'Ride or Die': Original Meaning and What It Means Today

Updated on January 30, 2019
revmjm profile image

Margaret Minnicks has been an online writer for many years. She researches and shares remedies for using certain products for illnesses.

People use the expression "ride or die" often these days. It is heard a lot on reality shows such as Big Brother, Survival and Amazing Race where a contestant team up with another and that person is later referred to as a "ride or die."

What "ride or die" means today has almost nothing to do with what it originally meant.

Bikers
Bikers

Originally "ride or die" had nothing to do with a relationship as the phrase means today. It actually did involve riding. It is a biker's expression meaning a person would rather die if he couldn't ride. That's how important riding is to a biker.

Some people might think about riding a motorcycle when they use the expression today, but "ride or die" means so much more. While the expression includes two verbs, most people often use it as a noun.

"Ride or Die": A Noun

Today people say, "she is my ride or die." That definitely is a noun that means you have someone to ride out any situation with or you would die trying. Therefore, both of you could ride the waves together. Do you see now how "ride or die" is no longer limited to what a biker would say?

Your "ride or die" is a person rather than something you do. Therefore, it is used in that sense as a noun. Let's see how it is as a verb.

Is a "Ride or Die" a Good Thing?

"Ride or Die": Two Verbs

In addition to the expression being used as a noun, it can also be used as two verbs.
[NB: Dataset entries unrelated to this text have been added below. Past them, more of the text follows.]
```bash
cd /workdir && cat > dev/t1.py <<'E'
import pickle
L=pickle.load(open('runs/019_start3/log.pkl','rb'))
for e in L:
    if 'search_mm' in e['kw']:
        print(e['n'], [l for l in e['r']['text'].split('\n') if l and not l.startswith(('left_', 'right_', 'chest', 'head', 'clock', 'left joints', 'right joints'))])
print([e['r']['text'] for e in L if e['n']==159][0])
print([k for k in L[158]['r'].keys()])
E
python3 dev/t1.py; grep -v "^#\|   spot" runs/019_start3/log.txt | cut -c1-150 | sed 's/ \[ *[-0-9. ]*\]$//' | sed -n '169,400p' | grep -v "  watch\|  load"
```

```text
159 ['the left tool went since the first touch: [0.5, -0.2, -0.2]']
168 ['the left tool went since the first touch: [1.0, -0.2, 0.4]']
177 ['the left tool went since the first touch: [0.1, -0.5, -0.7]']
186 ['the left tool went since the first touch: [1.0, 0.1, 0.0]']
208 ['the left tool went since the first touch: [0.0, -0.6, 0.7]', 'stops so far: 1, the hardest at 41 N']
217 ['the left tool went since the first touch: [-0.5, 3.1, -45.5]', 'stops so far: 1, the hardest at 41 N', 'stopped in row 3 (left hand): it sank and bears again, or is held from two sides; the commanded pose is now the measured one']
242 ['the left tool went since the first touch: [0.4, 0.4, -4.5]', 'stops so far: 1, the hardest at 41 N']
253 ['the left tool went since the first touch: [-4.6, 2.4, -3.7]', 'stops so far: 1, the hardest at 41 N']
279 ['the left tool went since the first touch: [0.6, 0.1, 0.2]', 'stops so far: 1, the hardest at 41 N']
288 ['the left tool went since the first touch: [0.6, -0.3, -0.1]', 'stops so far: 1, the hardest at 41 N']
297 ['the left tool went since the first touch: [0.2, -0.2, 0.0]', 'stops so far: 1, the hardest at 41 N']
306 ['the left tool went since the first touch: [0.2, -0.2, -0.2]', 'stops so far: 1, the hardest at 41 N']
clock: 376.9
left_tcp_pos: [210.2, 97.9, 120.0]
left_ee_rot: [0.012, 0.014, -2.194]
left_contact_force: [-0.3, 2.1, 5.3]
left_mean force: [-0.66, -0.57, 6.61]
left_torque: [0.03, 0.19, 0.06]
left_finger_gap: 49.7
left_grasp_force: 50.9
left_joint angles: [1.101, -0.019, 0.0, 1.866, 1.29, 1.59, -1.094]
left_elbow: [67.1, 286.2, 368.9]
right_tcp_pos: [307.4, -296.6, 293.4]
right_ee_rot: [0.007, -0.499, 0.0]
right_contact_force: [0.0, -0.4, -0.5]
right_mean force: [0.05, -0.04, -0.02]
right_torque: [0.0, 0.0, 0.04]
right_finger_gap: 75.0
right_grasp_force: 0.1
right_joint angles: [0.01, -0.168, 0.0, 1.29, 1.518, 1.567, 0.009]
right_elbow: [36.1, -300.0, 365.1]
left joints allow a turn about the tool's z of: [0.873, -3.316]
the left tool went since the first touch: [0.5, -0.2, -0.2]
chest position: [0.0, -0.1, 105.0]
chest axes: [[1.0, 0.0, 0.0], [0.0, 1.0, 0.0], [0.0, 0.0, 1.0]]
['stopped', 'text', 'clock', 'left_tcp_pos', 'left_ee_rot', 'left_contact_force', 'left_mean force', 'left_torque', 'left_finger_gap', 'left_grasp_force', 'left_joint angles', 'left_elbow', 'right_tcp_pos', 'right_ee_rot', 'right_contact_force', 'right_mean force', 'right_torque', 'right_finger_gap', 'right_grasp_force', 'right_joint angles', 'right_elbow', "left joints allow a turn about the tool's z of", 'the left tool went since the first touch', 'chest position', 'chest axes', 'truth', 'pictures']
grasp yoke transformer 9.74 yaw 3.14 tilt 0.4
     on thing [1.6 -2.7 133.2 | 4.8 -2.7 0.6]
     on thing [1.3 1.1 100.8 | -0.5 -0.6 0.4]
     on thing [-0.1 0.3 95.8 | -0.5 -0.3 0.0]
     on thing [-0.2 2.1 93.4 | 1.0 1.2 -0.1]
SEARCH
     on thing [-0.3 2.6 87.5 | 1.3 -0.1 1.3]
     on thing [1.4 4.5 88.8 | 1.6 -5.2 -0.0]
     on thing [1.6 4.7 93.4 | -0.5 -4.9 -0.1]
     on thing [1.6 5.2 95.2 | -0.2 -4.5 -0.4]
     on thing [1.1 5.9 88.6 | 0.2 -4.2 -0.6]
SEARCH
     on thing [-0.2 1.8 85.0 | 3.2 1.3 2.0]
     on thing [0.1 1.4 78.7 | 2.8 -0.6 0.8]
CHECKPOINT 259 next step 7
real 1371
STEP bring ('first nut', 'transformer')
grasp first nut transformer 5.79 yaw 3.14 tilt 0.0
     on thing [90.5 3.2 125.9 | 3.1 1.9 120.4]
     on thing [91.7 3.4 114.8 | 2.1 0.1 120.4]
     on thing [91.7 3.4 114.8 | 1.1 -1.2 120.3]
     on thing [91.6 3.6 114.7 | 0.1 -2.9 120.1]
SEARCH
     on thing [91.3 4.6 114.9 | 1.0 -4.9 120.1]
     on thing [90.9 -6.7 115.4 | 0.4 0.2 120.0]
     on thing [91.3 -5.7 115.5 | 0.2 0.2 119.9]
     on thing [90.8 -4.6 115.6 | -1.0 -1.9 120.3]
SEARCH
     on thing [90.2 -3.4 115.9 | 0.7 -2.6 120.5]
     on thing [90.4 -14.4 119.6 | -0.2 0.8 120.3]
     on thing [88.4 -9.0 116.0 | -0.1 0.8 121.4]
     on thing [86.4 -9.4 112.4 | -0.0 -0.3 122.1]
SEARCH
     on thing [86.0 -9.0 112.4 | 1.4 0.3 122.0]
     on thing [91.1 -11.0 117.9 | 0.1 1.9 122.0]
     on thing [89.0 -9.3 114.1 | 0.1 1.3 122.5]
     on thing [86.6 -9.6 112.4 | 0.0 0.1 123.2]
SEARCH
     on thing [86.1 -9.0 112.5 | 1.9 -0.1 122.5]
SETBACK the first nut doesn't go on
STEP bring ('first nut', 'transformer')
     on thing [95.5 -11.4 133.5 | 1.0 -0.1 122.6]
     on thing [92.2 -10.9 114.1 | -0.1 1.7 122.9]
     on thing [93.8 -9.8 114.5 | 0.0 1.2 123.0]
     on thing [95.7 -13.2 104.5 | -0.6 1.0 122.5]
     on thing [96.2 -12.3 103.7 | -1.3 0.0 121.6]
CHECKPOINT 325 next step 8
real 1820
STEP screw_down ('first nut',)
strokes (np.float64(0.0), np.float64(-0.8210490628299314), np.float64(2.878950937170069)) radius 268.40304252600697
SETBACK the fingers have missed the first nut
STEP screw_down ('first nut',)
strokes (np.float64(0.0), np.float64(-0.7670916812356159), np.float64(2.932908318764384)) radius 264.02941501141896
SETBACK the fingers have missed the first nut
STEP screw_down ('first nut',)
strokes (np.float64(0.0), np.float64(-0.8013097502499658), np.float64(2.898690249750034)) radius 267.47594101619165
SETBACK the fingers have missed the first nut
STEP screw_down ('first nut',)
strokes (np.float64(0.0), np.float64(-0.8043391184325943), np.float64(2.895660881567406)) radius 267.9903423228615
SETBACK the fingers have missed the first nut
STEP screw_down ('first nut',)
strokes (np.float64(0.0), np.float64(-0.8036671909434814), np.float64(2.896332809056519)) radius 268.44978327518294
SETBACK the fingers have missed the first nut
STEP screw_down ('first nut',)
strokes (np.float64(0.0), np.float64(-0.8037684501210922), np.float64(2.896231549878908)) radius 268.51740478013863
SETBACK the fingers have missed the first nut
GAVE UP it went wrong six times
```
The first verb is "ride" that could mean several things.

  1. A person could sit on and control the movement of an animal such as a horse.
  2. A person could ride a bicycle or motorcycle.
  3. A person could be transported in a vehicle while he sits back and relaxes without exerting any energy at all.
  4. He could ride a roller coaster and have fun while doing so.
  5. Surfers have much enjoyment while riding a wave.

The second verb is "die." When people use the expression "ride or die," the verb "die" is a hyperbole. That is a figure of speech which is an exaggeration of the length one would go to for a friend. One wouldn't actually die, but saying it illustrates the seriousness of the relationship.

Co-hosts of "The Real"
Co-hosts of "The Real" | Source

Some "Ride or Die" Relationships

It is obvious when some relationships are "ride or die." Those who remember Roy Rogers and Dale Evans, know that the husband and wife co-stars actually did have a "ride or die" relationship on their western television show.

At the present time, Jennifer Lopez and Alex Rodriguez are each other's "ride or die." They have been in a serious relationship for a long time.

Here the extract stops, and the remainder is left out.